Instead of following blindly Wikipedia's formulas, it is best to understand how to calculate $P+Q$, or $P+P$, given an elliptic curve. Let us assume for simplicity that the curve is given by $E:y^2=x^3+Ax+B$, and $P,Q\in E$.

  • In order to find $P+Q$, first find the equation of the line $L$ through $P$ and $Q$, find the third point $R$ of intersection of $L$ and $E$. Then $P+Q+R=\mathcal{O}$, so that $R=-(P+Q)$. In this case $-(x_0,y_0)=(x_0,-y_0)$, so we can find $P+Q$ as $-R$.

  • In order to find $P+P$, first find the tangent line $L$ to $E$ at $P$, and find the third point $R$ of intersection of $L$ and $E$. Then, $2P+R=\mathcal{O}$, and so $2P=-R$.

In your case, $E: y^2=x^3+1$ and $P=(0,1)$. The tangent line is $y=1$, and it turns out that this line has a triple point of intersection with $E$, thus $R=P$. In particular, $2P=-R=-P$, and so $3P=\mathcal{O}$.
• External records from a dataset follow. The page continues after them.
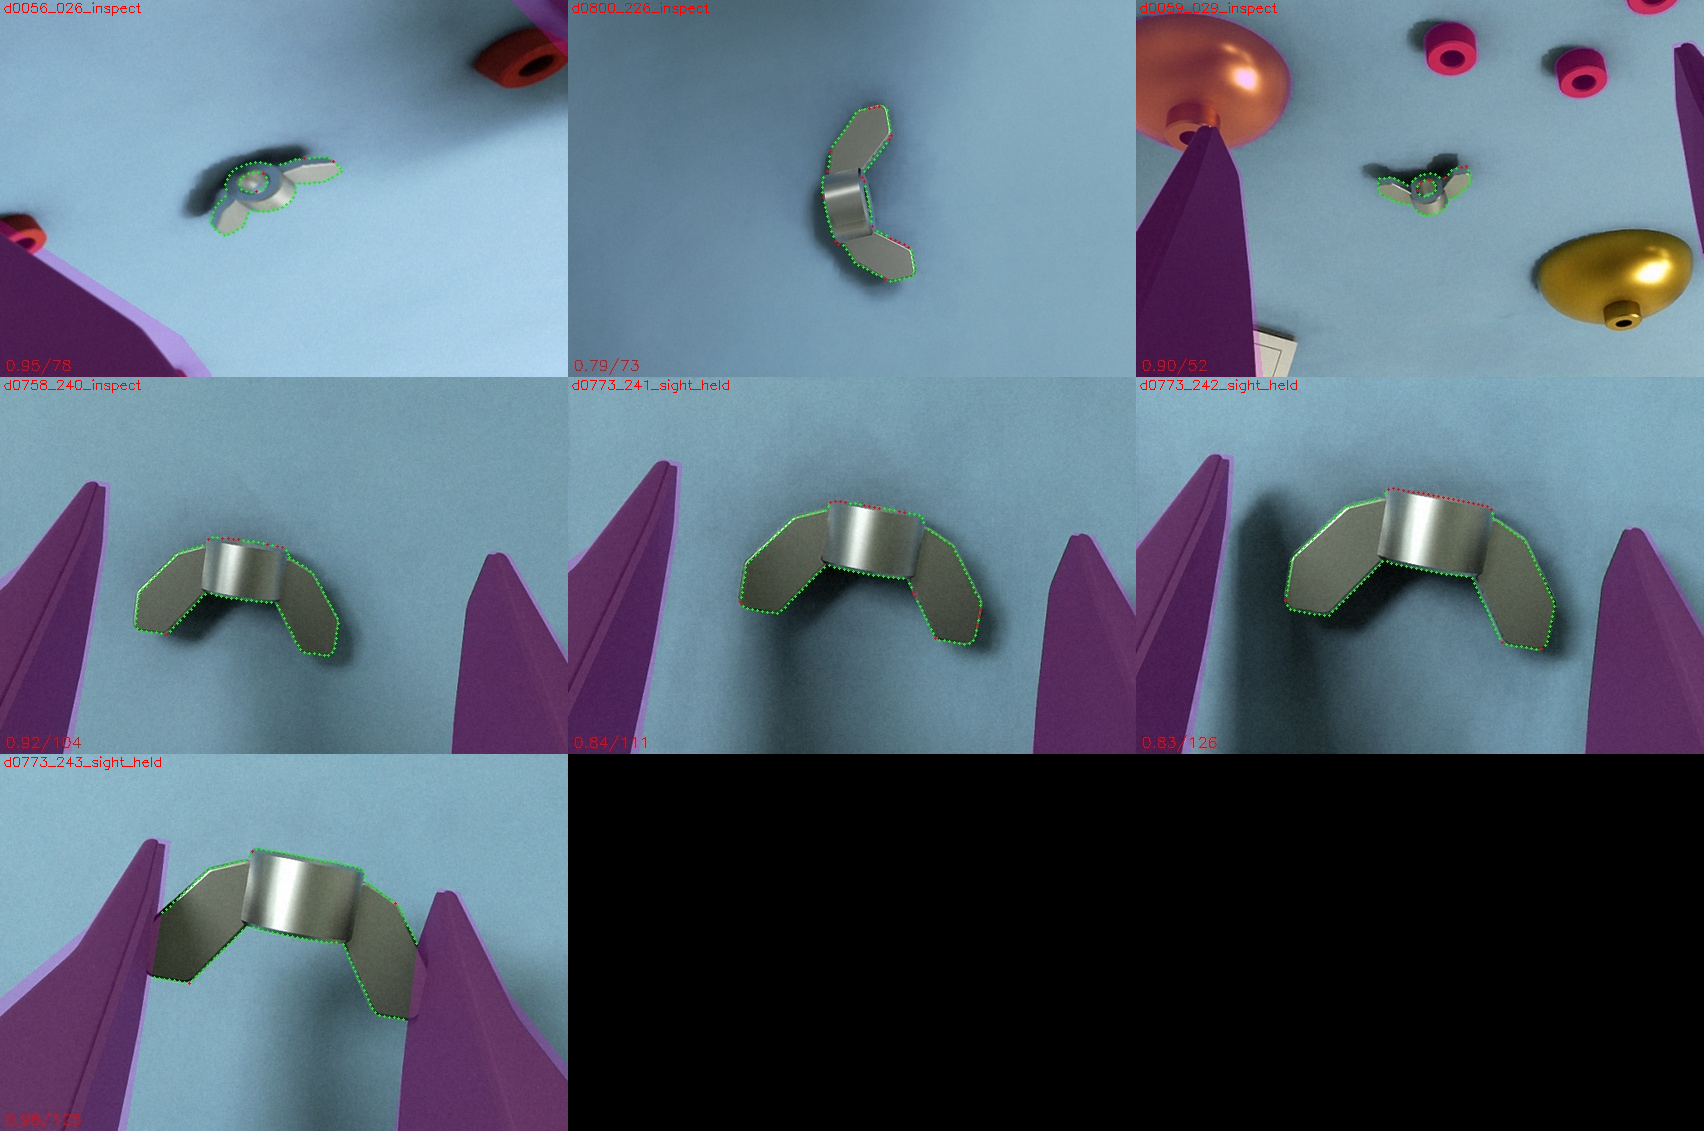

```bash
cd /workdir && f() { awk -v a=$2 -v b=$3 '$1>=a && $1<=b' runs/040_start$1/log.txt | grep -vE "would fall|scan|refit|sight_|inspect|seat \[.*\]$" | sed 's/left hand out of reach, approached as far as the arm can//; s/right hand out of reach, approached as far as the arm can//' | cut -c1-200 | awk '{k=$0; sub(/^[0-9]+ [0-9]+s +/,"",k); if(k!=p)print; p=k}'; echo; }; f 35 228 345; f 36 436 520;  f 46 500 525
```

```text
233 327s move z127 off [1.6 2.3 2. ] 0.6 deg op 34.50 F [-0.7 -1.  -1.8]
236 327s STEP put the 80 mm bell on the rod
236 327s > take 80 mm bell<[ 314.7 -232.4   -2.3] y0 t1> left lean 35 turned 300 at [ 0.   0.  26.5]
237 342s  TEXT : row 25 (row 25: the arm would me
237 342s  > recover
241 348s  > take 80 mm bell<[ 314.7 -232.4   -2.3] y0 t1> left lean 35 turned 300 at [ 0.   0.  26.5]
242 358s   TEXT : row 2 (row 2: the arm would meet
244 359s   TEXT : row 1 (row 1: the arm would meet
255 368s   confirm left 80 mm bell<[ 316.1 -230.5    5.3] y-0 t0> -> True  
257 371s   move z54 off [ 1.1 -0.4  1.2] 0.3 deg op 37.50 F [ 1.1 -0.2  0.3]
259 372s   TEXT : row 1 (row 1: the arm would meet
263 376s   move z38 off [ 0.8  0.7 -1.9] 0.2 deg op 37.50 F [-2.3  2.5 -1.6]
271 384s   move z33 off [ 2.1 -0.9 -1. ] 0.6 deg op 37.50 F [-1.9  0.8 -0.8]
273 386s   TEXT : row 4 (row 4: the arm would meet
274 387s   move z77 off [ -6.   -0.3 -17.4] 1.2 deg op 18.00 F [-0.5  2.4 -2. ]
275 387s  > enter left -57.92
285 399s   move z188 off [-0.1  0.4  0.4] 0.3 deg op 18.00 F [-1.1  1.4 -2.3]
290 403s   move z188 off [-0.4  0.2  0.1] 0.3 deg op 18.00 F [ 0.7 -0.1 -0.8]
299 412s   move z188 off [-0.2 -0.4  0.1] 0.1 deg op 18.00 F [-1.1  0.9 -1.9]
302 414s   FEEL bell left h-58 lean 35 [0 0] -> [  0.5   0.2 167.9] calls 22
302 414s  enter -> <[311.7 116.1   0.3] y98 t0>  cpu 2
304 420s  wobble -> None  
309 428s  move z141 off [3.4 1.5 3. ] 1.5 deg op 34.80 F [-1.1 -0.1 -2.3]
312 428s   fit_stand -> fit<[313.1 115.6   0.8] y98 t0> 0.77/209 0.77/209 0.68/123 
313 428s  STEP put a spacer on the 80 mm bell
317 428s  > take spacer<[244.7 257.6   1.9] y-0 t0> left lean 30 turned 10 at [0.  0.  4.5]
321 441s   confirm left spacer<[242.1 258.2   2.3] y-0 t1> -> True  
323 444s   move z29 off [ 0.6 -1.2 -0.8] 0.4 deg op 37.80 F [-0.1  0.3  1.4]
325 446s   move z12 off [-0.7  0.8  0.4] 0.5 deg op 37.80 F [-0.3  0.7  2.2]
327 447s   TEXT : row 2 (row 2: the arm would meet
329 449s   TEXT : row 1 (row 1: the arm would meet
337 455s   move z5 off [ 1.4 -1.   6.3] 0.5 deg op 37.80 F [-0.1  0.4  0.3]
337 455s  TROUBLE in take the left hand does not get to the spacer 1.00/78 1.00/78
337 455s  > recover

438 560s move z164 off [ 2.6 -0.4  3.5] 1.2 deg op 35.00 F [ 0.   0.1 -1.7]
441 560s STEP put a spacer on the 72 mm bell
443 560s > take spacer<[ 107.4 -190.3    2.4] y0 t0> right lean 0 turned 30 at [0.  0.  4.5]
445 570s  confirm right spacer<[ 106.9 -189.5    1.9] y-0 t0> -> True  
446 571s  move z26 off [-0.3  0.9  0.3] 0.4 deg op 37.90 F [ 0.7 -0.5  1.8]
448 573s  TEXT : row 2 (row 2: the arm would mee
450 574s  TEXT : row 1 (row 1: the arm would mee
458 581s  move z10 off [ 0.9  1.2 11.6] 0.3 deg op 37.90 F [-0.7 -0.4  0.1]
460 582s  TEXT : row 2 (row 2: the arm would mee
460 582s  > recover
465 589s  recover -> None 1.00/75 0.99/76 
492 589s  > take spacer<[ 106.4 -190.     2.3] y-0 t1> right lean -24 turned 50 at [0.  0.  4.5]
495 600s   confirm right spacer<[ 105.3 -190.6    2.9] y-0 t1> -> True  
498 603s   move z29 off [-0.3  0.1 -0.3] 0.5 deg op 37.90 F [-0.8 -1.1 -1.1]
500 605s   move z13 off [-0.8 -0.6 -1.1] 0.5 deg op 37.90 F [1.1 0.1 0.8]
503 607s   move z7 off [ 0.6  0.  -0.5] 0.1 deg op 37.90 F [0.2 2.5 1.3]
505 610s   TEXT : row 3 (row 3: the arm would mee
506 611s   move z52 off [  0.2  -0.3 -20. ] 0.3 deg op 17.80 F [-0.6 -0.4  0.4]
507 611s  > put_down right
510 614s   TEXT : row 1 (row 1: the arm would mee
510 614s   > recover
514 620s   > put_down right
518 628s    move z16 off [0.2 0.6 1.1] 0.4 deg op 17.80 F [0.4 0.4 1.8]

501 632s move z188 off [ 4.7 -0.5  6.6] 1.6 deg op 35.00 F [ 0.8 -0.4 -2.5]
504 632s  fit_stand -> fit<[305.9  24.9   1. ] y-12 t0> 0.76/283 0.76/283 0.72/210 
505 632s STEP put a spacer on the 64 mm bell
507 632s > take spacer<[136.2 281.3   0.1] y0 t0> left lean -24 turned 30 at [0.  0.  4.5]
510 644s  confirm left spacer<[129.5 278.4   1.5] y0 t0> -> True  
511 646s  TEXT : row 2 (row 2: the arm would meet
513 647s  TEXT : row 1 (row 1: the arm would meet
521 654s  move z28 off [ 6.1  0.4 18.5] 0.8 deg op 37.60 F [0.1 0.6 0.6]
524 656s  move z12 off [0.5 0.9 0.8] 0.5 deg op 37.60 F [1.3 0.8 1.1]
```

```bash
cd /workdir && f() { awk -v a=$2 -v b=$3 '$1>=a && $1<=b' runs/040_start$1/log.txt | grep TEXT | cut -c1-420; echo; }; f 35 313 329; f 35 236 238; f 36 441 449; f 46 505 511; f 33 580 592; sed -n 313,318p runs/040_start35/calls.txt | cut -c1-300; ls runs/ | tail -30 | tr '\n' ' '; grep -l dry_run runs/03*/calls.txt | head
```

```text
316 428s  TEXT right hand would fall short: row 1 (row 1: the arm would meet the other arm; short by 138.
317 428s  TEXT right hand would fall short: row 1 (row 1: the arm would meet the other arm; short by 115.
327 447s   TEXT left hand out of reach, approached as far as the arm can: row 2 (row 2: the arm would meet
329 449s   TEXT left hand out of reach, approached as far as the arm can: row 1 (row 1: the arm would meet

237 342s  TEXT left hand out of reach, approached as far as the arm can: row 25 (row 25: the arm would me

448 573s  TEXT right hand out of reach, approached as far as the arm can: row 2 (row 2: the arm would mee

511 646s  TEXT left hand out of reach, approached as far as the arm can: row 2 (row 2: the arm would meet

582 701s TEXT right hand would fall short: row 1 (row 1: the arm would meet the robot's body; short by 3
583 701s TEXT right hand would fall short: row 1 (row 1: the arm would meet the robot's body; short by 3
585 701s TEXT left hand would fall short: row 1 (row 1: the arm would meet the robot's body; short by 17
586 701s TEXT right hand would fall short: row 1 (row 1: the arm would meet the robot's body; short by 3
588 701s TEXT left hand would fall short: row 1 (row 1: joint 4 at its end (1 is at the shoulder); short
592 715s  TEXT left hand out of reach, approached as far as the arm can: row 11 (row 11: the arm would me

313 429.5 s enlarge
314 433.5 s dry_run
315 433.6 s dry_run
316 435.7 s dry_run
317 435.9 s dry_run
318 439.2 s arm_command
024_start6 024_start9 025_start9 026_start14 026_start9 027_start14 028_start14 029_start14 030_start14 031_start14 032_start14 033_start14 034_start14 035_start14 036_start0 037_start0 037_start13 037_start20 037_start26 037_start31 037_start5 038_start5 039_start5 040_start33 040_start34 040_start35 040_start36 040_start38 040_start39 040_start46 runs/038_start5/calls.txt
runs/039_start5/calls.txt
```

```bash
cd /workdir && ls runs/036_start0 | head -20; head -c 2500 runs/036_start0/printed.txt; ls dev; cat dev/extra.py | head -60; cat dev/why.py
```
Another example with the same curve $E$: let $P=(2,3)$ and $Q=(0,1)$. The line through $P$ and $Q$ is $y=x+1$, and the third point of intersection is $R=(-1,0)$. Since $R=-R$, we obtain $P+Q=(-1,0)$.

Finally, here is a picture of $P=(2,3)$, $2P$, $3P$, $4P$, and $5P$, which shows that $6P=\mathcal{O}$.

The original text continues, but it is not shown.